Truth and Reconciliation

Two very controversial and emotional words in Canada today: Truth and Reconciliation.


Canadians have not suffered the same trauma over the word ‘racist’ as our southern friends, possibly because systemic racism never took hold as deeply in our past. However, reconciliation with Native Canadians has endured with the same emotional charge and unresolved issues as slavery. Pursuit of truth, likewise, is fraught with unending differences of opinion; lots of opinions and fewer agreed upon facts.


Like most people, I have tried over many years to follow the media accounts and positions put forward on complex land rights and obligation issues. I’m also fortunate to have personal experiences to juxtaposition against the cacophony of shouting. One experience from 54 years ago stands out. My father grew up in backwoods Manitoba. A Polish immigrant at a young age, his closest friends were Native children.
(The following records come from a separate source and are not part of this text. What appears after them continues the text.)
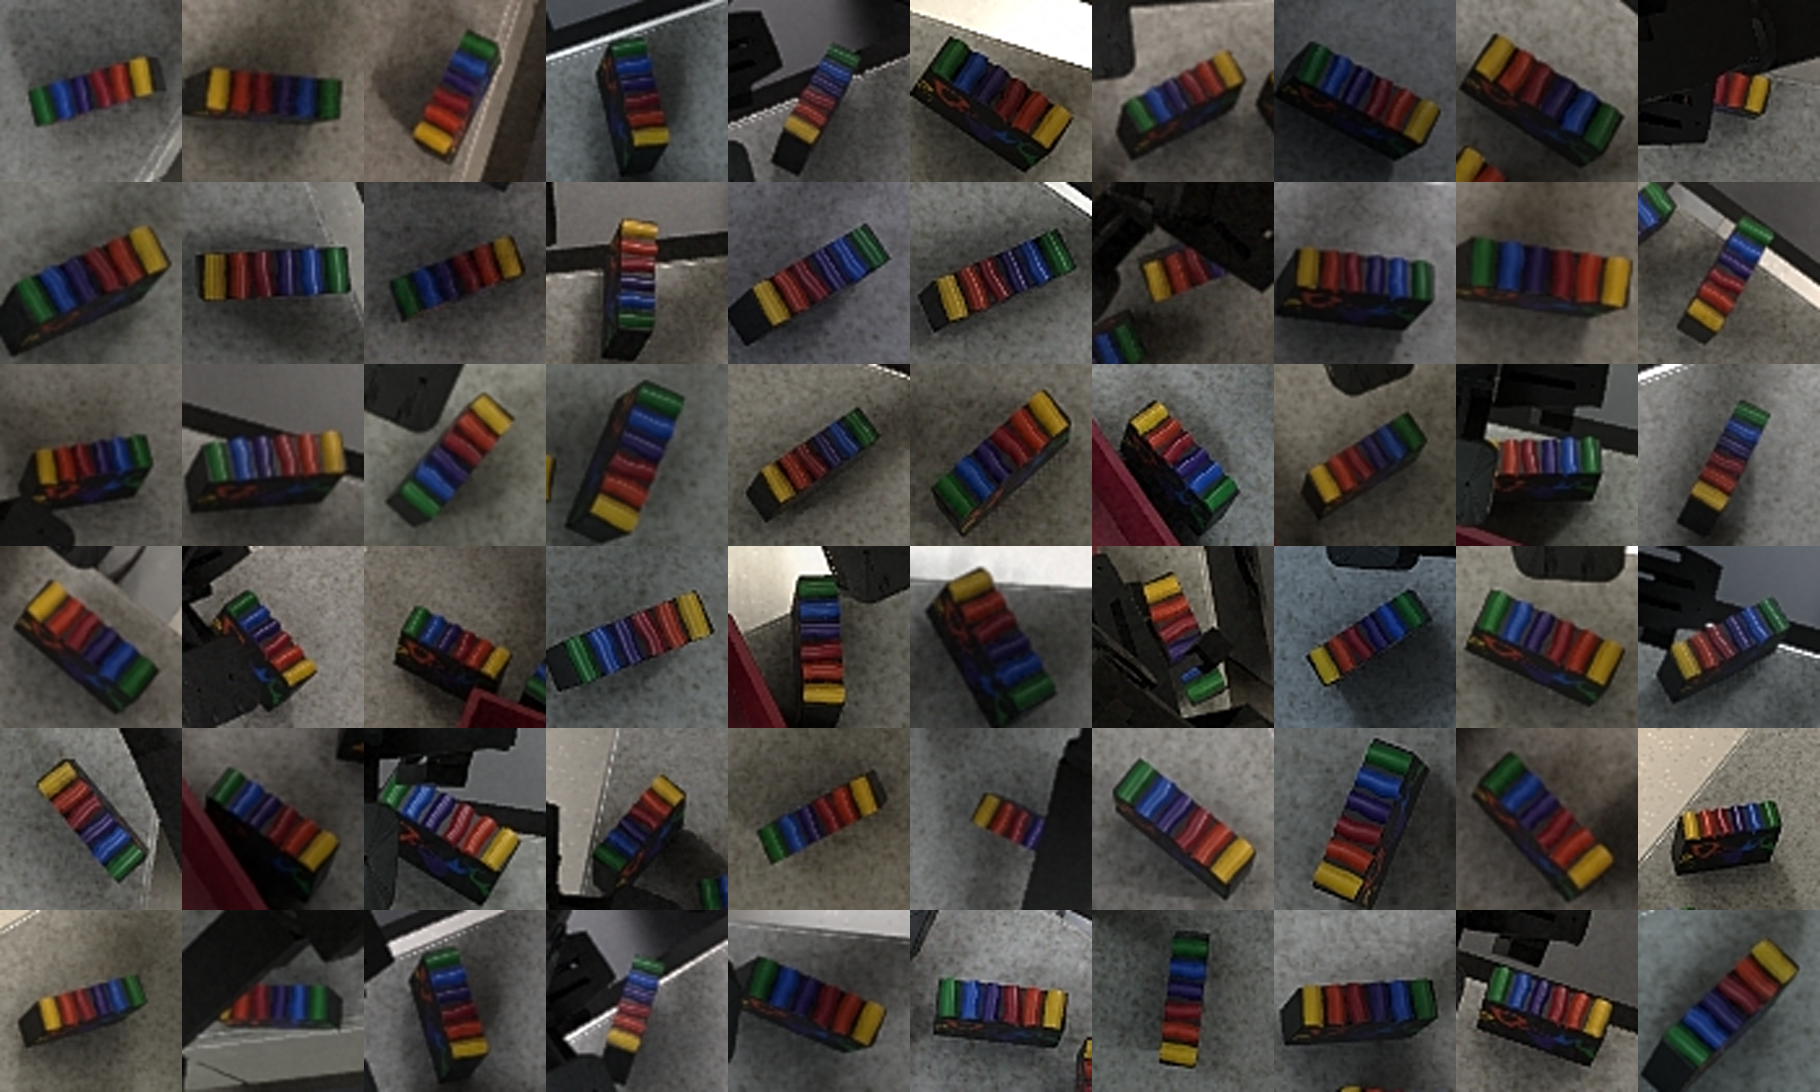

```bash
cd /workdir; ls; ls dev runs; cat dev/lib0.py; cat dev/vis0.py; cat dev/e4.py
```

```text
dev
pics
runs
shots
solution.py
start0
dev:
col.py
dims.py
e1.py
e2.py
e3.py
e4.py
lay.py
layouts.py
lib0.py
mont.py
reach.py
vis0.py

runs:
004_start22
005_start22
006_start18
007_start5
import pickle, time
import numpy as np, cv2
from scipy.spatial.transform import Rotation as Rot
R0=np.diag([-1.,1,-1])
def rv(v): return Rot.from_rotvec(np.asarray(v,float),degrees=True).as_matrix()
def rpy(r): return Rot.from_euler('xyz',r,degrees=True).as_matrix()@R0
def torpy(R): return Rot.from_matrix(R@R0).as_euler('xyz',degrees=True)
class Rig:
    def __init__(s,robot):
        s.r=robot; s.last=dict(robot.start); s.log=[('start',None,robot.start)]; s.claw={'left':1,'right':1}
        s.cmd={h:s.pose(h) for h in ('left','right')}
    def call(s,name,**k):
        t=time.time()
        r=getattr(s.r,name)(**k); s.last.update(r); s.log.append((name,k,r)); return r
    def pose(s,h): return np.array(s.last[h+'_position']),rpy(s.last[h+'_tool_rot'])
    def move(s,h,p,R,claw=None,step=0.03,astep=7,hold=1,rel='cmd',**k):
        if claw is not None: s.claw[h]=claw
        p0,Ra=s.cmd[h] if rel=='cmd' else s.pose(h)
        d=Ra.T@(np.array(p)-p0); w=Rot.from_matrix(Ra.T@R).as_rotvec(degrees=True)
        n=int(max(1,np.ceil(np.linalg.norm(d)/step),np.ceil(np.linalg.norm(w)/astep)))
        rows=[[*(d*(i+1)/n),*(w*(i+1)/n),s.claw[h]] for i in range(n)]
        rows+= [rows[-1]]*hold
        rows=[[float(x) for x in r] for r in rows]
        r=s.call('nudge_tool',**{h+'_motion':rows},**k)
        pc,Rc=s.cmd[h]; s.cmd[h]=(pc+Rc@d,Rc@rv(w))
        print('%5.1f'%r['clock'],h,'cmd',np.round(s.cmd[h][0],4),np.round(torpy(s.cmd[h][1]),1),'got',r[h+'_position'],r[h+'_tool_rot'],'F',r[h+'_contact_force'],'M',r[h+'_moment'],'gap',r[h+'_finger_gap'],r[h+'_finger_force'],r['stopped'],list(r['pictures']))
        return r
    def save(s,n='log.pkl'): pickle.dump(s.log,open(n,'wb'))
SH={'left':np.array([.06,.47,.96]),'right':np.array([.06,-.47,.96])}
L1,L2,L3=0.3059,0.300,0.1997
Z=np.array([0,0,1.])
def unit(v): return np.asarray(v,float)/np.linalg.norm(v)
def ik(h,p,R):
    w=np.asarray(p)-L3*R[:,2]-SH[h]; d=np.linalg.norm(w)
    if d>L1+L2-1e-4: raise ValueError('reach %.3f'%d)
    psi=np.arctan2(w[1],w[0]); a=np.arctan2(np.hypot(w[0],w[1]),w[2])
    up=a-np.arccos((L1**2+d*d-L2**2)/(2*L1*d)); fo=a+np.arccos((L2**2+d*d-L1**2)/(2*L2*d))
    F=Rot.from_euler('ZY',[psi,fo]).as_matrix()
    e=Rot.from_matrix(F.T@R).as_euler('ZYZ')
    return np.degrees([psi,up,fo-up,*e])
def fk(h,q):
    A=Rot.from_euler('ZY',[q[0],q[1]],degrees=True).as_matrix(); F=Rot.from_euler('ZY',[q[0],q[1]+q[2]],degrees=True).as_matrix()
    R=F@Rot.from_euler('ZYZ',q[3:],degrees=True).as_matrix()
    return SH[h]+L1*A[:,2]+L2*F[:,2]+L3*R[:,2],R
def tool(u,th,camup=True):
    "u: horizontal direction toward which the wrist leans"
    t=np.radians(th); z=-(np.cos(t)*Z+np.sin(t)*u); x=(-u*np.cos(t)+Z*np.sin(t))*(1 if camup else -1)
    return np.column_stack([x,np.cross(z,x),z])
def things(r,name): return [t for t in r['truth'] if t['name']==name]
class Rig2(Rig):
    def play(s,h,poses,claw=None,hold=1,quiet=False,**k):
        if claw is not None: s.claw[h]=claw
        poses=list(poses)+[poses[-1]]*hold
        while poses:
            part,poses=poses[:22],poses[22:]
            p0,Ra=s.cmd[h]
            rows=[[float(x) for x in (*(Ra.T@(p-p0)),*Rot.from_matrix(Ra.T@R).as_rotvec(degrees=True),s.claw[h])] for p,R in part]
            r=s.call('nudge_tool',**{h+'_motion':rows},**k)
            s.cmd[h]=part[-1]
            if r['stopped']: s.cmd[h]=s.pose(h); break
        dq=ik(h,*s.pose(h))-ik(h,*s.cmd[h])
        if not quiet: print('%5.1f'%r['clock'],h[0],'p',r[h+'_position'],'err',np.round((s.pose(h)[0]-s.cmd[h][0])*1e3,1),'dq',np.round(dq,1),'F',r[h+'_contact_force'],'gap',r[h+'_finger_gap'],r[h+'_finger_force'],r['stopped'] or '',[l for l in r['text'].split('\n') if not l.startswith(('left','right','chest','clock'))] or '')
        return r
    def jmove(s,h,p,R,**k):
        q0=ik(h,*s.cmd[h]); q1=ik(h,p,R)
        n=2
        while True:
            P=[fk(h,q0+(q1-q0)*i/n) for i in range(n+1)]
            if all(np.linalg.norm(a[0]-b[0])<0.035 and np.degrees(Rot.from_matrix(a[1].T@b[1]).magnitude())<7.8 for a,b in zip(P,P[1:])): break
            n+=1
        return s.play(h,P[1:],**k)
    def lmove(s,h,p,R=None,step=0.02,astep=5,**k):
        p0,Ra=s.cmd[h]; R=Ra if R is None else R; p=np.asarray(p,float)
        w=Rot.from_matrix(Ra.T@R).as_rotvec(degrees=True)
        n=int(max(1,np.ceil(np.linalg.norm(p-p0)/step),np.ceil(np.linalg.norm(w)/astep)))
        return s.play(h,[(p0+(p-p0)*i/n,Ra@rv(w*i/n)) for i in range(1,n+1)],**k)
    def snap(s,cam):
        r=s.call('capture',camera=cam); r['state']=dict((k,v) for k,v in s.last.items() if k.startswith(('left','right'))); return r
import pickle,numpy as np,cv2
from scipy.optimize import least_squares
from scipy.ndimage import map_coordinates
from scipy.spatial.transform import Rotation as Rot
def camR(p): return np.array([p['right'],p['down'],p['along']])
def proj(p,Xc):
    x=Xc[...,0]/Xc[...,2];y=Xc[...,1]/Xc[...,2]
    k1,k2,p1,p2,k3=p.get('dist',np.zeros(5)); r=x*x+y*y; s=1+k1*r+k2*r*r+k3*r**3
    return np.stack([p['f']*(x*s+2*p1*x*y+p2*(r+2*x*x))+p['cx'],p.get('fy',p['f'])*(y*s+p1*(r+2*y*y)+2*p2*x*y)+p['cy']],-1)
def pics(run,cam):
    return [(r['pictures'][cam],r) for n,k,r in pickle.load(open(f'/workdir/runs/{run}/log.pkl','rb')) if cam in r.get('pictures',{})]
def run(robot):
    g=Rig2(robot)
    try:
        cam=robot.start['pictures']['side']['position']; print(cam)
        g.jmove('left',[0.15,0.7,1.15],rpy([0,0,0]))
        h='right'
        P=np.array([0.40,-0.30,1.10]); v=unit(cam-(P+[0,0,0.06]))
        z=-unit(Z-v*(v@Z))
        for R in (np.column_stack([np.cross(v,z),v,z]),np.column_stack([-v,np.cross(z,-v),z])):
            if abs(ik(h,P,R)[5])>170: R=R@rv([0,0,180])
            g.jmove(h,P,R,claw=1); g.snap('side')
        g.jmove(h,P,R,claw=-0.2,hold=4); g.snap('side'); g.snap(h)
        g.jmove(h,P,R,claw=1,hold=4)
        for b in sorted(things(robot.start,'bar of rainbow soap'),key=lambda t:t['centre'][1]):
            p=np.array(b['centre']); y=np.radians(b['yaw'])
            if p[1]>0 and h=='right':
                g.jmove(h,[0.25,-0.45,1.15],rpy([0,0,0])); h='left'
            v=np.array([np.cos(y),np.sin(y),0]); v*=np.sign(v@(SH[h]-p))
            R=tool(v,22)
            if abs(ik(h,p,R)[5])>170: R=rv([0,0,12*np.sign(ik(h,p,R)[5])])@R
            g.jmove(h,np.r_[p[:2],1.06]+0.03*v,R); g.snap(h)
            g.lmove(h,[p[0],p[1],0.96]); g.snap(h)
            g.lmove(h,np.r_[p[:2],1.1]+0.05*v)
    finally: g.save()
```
His family were second class ‘bohunks’, poor immigrants not welcomed by the children from more established, ‘proper English speaking’, families.


My dad liked to fish, a lot! It brought out the child in him. We would drive from homes in suburban Ontario to the North Country at least two times a year. It was heaven for him.


On one trip, as we were driving through a Native Reserve on Manitoulin Island, I was appalled as an innocent teen at the level of poverty, mile after mile. Finally, I ask my dad, “how could this situation exist?” It was one of the few times I saw my hardened, WWII veteran father tear up. He replied, ‘son, it was like this when I was a child and it’ll be like this long after you’re my age.”


He was right. Not much has changed for many Native people despite many billions of dollars being spent by our government. Dad opened up more during that trip and told me of different times the government during his years tried to advance the state of Native housing and infrastructure and how it always ended in misused resources and unmaintained structures.


Part of the reason I wrote my first book, XNOR, was to explore some of the roots for the seemingly unending legal challenges by Native tribes and our Quebecois brothers and sisters. Neither group has fully embraced being equal Canadians with the same legal rights and privileges and only the same ones as other Canadians. How did this start? Was there a certain historical period where legal precedents were set, and each challenge and ‘settlement’ thereafter only complicated the problem without any reconciliation being achieved?


My research led me to the period of 1759 to 1763. I was astounded by the brutality of that era. All parties exercised a meanness and viciousness that is hard to appreciate 260 years later. There were few good actors. Another discovery in my quest was the large turnover of land usage and claims between various Native tribes beginning long before Europeans arrived. Their culture lacked the complex legal structure of the Europeans. The winning tribes did not ‘compensate’ the former occupants of a conquered area. There was no idea of land ownership in the sense that we understand it.


Slavery amongst Natives was as blatant and common as any seen throughout the world. Eighteen-century Native stories of one particularly grotesque takeover had the victors eating parts of their captured men while they were still alive, a fear inducing tactic meant to end any hopes of retaliation from the vanquished tribe. Scalping and torture were ubiquitous.


In this setting, British people claimed ownership of the land we call Canada. They were less than civilized by our standards and certainly made a lot of mistakes, many due to greed and arrogance. Yet, I’m in awe of how they managed to cobble together an increasingly prosperous and egalitarian society from a ragtag set of infighting groups.


These early governors and entrepreneurs are often portrayed as having a large, superior force capability and using it to bring the other groups to heel. My research indicates they were much less powerful and constantly prone to losing their governing control. I imagine it must have been very frustrating, constantly trying to bring disparate people together with limited resources available to appease their needs and demands. Canada was still a poor land compared to Europe and even the States until only three generations ago.


Today, we find the same conflicted groups demanding special treatment. Truth and reconciliation demand past sins be absolved, somehow. Truth must be brought forward!


Unfortunately, there will not be any truth agreed upon. My dad was right, this will go on for possibly a few more generations. I believe this is mostly because we lack the ability or interest to put ourselves into the shoes of those who came before us. They were flawed but probably did the best they could with the hand they were dealt. Could we have done better in the same situation?


I don’t have a solution. Instead, I imagined an historical fantasy where a group of scientists, engineers, teachers and medical people suddenly found themselves transported to Atlantic Canada in 1759. I tried to make the story as real as possible. It undoubtedly has many flaws, but the intent is to generate ideas and discussion that might shed some light on our current problems and how to improve them.


I hope you will join the discussion.